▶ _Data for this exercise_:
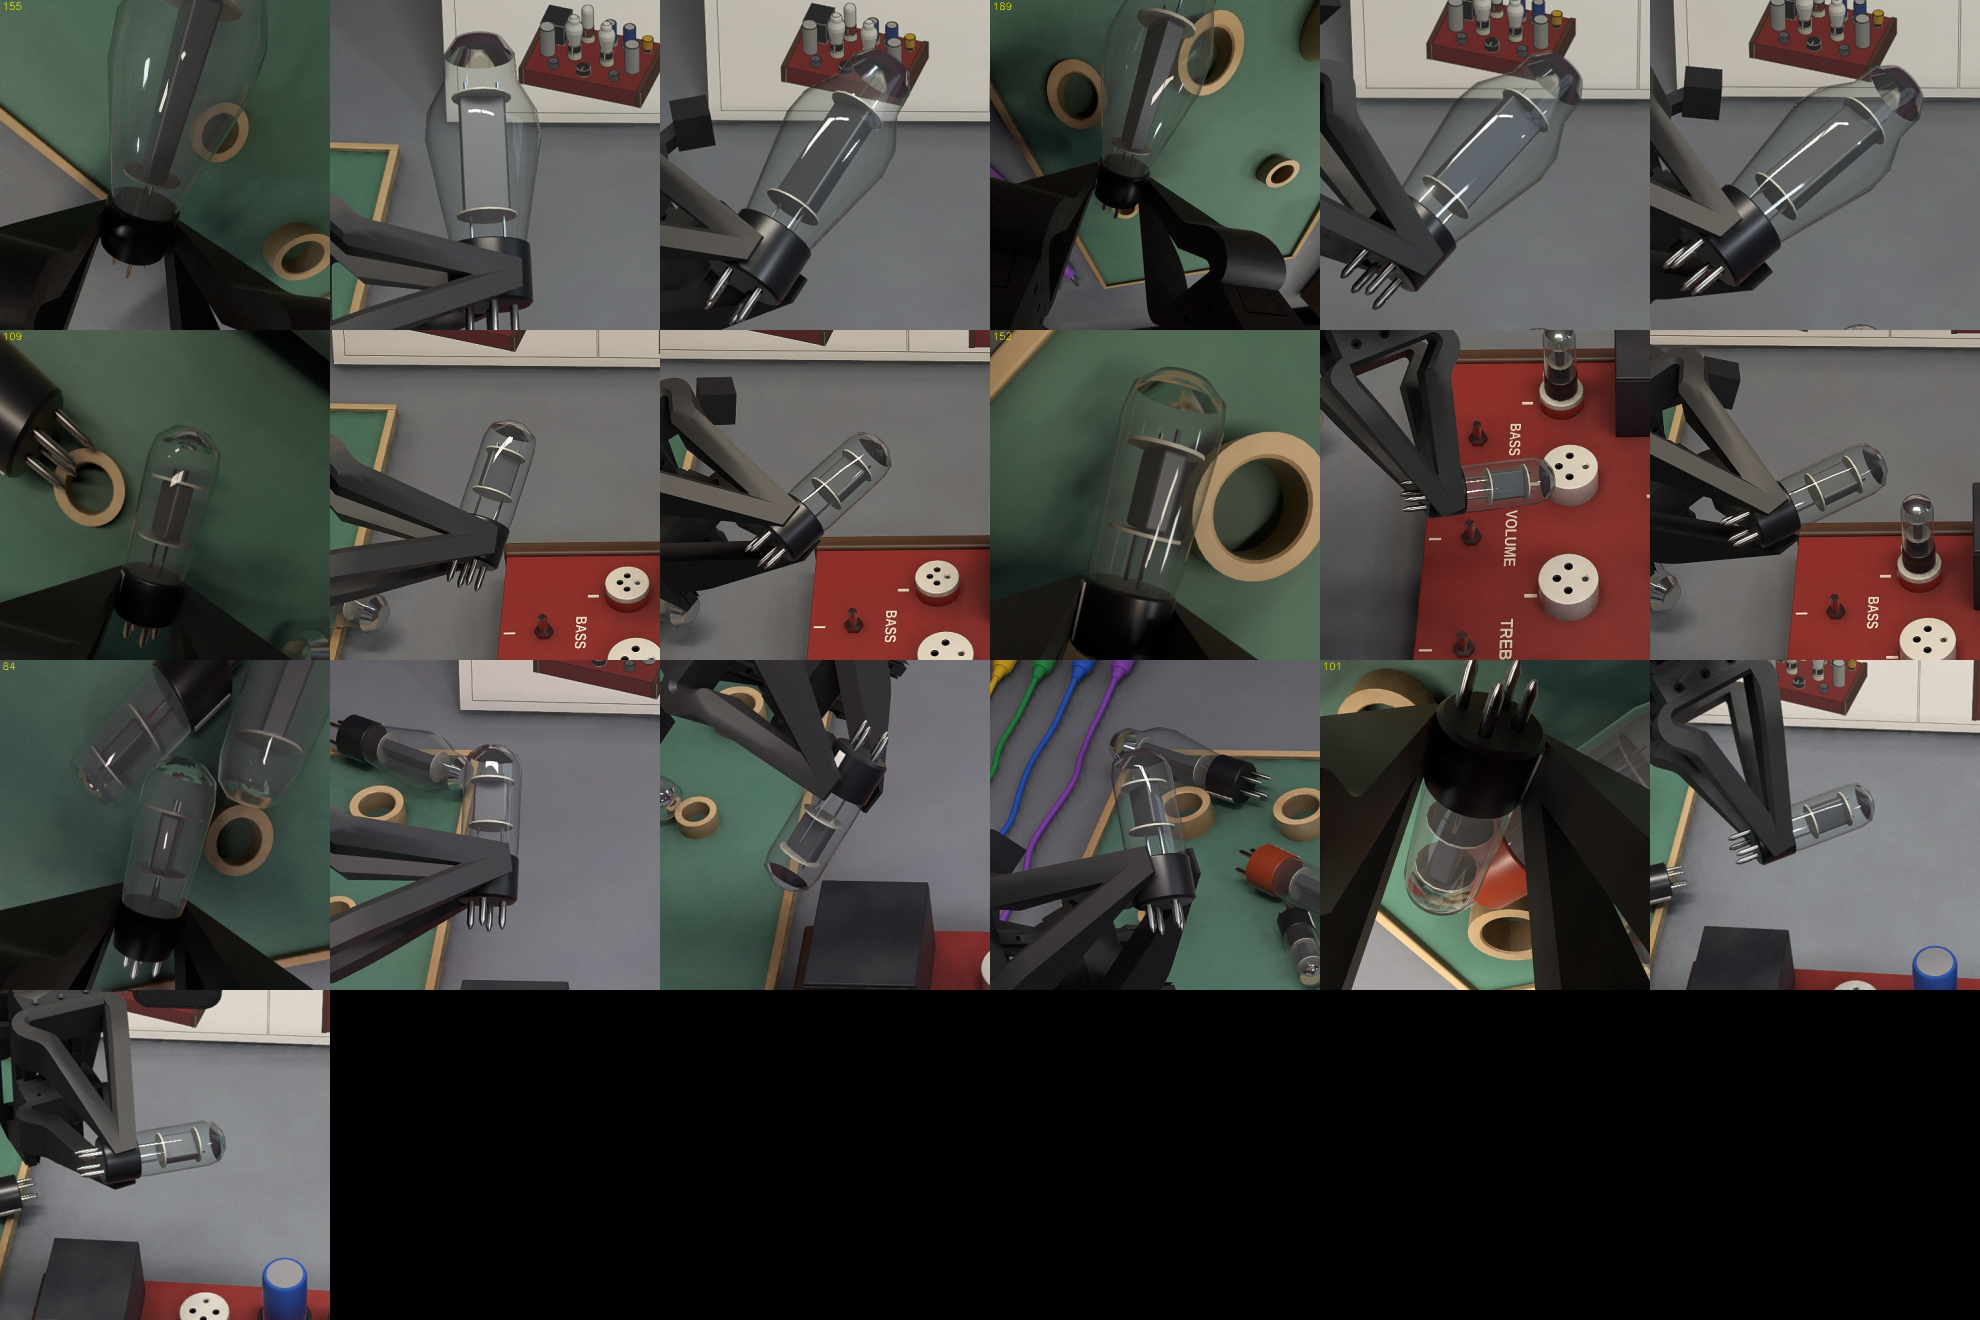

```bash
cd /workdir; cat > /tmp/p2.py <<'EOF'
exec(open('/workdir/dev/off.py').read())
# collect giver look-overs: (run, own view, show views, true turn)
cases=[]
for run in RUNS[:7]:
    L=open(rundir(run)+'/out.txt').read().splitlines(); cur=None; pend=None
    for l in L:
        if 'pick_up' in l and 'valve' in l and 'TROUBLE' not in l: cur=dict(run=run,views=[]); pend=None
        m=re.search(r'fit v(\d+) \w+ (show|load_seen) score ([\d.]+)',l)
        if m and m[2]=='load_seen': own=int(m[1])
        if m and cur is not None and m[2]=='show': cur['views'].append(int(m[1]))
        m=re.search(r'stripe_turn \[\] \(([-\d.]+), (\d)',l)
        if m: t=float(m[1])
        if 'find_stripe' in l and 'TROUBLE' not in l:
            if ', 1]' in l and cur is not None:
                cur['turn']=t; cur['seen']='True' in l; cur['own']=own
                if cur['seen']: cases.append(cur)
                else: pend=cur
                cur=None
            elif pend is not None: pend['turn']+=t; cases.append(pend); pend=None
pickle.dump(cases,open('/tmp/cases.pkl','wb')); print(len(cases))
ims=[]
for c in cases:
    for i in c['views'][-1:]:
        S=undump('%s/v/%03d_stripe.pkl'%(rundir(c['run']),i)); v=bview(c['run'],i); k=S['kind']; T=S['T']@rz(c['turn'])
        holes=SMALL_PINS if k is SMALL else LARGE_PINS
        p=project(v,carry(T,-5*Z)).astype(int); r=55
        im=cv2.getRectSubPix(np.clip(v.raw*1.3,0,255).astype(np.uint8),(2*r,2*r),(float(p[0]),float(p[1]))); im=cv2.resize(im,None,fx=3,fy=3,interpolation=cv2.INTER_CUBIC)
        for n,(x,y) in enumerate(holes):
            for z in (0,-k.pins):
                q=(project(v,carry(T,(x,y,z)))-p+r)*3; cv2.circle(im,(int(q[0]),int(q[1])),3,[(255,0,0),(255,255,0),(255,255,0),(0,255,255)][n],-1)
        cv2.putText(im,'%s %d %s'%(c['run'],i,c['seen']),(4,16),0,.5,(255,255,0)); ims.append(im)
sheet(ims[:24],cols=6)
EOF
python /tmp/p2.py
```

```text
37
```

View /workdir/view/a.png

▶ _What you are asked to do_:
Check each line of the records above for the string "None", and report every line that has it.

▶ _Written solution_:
    L=open(rundir(run)+'/out.txt').read().splitlines(); cur=None; pend=None
        if 'pick_up' in l and 'valve' in l and 'TROUBLE' not in l: cur=dict(run=run,views=[]); pend=None
        if m and cur is not None and m[2]=='show': cur['views'].append(int(m[1]))
            if ', 1]' in l and cur is not None:
                cur=None
            elif pend is not None: pend['turn']+=t; cases.append(pend); pend=None
        im=cv2.getRectSubPix(np.clip(v.raw*1.3,0,255).astype(np.uint8),(2*r,2*r),(float(p[0]),float(p[1]))); im=cv2.resize(im,None,fx=3,fy=3,interpolation=cv2.INTER_CUBIC)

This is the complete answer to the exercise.